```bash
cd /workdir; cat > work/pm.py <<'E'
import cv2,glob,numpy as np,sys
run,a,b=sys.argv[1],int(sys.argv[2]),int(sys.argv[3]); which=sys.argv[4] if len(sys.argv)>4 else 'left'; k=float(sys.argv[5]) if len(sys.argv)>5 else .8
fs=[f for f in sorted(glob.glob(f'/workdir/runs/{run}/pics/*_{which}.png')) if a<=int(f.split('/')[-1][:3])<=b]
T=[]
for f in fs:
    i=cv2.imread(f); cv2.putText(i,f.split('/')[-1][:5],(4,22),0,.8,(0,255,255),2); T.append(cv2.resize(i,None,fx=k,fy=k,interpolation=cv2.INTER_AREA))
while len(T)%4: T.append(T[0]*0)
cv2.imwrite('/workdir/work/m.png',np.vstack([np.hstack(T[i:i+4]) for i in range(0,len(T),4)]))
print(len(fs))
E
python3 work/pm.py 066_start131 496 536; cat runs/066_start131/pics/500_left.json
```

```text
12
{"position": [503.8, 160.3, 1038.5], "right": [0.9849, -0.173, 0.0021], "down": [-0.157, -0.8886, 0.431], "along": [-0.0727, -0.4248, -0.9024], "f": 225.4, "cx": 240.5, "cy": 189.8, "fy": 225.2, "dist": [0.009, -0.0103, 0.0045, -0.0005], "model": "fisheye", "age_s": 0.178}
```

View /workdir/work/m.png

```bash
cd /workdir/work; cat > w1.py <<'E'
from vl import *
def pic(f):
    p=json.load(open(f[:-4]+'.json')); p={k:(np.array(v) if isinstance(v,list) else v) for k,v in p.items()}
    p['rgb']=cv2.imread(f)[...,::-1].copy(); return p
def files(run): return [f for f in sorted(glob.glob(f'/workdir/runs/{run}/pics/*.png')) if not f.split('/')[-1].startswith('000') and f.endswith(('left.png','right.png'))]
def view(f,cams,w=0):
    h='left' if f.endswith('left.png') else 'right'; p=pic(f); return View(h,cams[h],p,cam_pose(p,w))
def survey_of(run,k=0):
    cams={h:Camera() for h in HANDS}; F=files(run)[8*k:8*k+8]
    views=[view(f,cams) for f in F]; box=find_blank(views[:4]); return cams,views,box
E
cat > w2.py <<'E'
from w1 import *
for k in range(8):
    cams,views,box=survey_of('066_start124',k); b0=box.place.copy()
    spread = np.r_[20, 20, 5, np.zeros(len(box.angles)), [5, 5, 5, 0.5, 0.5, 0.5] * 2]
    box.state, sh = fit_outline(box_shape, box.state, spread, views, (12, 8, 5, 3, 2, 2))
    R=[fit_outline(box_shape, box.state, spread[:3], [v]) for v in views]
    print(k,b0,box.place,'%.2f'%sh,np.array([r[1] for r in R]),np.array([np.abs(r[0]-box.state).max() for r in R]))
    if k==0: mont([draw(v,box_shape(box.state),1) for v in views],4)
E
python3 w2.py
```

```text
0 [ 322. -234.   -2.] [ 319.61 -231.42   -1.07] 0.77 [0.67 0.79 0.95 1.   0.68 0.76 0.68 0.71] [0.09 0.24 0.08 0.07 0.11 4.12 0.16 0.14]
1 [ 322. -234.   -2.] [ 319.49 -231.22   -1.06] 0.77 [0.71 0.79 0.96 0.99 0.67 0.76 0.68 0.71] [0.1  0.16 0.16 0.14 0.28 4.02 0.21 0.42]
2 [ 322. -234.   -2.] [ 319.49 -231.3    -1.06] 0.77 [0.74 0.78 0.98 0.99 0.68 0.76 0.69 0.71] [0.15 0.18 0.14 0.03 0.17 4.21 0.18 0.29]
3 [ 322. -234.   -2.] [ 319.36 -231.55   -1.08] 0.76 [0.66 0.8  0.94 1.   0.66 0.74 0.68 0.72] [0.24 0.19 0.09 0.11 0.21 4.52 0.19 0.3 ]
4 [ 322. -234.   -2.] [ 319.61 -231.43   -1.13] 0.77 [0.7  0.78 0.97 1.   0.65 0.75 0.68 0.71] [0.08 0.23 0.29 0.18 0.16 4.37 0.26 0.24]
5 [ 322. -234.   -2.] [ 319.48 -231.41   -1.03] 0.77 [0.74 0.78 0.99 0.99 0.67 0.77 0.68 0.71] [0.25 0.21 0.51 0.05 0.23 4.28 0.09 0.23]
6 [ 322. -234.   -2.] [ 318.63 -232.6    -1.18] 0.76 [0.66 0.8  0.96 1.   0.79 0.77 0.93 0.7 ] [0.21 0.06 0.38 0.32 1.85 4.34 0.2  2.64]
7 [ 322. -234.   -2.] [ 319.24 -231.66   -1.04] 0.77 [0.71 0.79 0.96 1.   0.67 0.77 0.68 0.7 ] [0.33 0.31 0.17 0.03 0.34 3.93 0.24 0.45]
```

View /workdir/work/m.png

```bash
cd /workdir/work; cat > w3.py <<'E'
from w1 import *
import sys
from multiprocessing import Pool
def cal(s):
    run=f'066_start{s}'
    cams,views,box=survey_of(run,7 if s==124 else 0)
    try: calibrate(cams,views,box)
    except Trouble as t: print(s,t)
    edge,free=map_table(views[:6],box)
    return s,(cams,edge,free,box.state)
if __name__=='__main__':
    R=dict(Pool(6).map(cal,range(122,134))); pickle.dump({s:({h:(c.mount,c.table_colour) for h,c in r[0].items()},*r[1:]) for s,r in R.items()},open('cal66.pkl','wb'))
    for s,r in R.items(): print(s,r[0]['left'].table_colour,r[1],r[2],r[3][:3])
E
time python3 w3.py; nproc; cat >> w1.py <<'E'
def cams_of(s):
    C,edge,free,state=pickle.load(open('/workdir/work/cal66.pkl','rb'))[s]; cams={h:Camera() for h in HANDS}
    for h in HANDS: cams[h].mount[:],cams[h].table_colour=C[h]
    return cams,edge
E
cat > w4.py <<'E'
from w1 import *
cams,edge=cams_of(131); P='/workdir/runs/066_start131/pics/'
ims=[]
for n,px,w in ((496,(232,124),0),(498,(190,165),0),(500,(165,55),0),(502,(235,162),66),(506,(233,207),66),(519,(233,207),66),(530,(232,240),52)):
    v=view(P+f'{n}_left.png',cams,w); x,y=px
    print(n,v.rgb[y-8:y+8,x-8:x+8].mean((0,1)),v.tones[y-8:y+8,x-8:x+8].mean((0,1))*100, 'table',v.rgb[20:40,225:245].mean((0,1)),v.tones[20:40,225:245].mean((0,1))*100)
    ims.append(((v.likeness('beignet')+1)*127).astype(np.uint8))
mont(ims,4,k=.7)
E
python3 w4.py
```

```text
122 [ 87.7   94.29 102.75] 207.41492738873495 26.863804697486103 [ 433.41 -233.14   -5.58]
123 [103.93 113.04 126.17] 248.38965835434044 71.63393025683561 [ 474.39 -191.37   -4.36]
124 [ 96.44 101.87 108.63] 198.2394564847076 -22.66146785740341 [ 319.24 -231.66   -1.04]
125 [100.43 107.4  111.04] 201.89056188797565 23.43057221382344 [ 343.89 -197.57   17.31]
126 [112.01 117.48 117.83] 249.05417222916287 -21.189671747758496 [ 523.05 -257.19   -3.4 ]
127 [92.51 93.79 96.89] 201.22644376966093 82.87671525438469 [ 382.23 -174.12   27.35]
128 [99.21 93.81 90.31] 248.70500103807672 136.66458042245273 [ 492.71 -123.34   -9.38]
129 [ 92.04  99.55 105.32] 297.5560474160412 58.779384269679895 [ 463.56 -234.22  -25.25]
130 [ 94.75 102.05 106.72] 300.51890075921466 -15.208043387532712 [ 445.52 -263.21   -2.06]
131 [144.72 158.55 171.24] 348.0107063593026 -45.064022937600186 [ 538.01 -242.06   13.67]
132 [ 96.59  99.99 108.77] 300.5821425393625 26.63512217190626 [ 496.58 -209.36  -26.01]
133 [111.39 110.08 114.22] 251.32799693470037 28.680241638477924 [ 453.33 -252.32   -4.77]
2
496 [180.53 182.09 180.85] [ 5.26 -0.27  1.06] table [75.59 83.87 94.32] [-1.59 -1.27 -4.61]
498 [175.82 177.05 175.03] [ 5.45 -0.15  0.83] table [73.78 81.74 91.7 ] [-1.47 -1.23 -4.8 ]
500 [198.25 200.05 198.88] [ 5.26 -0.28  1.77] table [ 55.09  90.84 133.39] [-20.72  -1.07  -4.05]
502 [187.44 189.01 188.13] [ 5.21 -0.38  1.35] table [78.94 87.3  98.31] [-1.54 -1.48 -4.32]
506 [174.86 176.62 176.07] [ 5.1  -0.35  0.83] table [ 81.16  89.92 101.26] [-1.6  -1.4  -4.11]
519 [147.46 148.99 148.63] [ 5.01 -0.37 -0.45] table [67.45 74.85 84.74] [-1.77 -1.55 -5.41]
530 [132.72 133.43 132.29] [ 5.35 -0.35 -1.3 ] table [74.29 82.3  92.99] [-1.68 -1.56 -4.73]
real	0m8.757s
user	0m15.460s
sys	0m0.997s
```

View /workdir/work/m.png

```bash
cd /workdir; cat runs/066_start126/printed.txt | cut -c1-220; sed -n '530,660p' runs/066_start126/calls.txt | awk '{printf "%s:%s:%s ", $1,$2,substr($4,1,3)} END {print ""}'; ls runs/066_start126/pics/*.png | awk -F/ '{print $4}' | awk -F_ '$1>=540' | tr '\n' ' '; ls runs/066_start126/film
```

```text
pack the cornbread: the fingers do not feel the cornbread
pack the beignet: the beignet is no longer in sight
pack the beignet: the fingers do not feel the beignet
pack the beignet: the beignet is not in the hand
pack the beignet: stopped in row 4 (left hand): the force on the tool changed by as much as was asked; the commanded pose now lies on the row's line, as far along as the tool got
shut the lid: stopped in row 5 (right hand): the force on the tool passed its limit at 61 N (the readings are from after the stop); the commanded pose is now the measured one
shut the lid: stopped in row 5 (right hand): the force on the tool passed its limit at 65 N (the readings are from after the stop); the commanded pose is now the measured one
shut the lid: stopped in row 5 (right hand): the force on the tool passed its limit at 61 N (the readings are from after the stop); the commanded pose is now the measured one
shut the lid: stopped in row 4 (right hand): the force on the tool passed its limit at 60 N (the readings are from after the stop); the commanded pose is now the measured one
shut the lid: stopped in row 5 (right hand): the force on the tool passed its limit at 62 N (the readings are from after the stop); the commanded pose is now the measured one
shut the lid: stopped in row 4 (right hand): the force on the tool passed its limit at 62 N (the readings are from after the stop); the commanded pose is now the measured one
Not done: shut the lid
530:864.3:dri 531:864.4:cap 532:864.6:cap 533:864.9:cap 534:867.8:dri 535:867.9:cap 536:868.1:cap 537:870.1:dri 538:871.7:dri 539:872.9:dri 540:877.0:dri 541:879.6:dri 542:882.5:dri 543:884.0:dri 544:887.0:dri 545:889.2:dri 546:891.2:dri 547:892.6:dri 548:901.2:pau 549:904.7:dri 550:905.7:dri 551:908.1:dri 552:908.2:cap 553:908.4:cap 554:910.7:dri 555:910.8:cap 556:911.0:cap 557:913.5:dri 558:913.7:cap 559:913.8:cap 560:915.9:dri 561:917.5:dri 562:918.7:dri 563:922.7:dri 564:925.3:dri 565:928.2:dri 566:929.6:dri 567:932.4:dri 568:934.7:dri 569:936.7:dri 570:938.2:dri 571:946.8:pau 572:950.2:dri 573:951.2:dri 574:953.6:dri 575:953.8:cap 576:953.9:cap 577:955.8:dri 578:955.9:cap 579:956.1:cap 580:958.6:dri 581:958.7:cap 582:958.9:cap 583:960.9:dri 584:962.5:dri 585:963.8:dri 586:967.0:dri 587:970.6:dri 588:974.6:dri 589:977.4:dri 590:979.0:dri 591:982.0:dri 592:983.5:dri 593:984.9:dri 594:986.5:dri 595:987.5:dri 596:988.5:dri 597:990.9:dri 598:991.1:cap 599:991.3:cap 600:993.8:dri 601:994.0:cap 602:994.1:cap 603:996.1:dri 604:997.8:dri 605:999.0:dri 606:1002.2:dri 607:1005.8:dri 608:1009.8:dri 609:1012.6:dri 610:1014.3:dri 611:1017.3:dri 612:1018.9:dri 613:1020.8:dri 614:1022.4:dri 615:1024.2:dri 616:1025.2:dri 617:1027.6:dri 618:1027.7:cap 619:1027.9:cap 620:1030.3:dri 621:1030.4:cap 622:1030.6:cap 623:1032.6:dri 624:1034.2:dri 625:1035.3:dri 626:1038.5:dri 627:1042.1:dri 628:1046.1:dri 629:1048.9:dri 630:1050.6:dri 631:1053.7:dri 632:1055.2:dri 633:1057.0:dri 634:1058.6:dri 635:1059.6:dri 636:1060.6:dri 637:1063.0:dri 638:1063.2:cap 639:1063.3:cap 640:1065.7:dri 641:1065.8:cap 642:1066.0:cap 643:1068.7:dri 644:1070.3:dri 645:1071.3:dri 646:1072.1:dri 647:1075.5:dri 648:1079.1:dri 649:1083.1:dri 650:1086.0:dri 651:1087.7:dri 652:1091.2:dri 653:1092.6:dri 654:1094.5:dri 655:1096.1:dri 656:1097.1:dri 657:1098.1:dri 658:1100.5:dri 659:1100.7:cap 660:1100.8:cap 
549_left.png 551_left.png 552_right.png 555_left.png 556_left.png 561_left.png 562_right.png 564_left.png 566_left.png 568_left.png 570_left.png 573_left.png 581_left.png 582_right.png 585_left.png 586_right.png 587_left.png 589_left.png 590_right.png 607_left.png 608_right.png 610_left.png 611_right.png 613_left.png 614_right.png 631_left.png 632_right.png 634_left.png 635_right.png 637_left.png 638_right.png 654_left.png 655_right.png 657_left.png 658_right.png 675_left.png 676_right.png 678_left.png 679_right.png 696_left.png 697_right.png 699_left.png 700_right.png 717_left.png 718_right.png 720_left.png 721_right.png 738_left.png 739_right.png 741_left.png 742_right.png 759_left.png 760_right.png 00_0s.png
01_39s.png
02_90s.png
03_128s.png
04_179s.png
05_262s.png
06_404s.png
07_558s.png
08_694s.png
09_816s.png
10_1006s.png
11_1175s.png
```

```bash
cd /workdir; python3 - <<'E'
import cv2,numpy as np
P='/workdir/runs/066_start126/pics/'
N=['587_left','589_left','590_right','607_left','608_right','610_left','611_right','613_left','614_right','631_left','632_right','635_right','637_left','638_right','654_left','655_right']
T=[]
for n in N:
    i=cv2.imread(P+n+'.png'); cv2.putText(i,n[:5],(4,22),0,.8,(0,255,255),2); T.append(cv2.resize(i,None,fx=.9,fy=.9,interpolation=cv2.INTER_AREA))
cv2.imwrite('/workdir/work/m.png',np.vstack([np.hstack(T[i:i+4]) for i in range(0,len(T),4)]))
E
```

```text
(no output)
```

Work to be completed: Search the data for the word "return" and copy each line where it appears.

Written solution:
    p['rgb']=cv2.imread(f)[...,::-1].copy(); return p
def files(run): return [f for f in sorted(glob.glob(f'/workdir/runs/{run}/pics/*.png')) if not f.split('/')[-1].startswith('000') and f.endswith(('left.png','right.png'))]
    h='left' if f.endswith('left.png') else 'right'; p=pic(f); return View(h,cams[h],p,cam_pose(p,w))
    views=[view(f,cams) for f in F]; box=find_blank(views[:4]); return cams,views,box
    return s,(cams,edge,free,box.state)
    return cams,edge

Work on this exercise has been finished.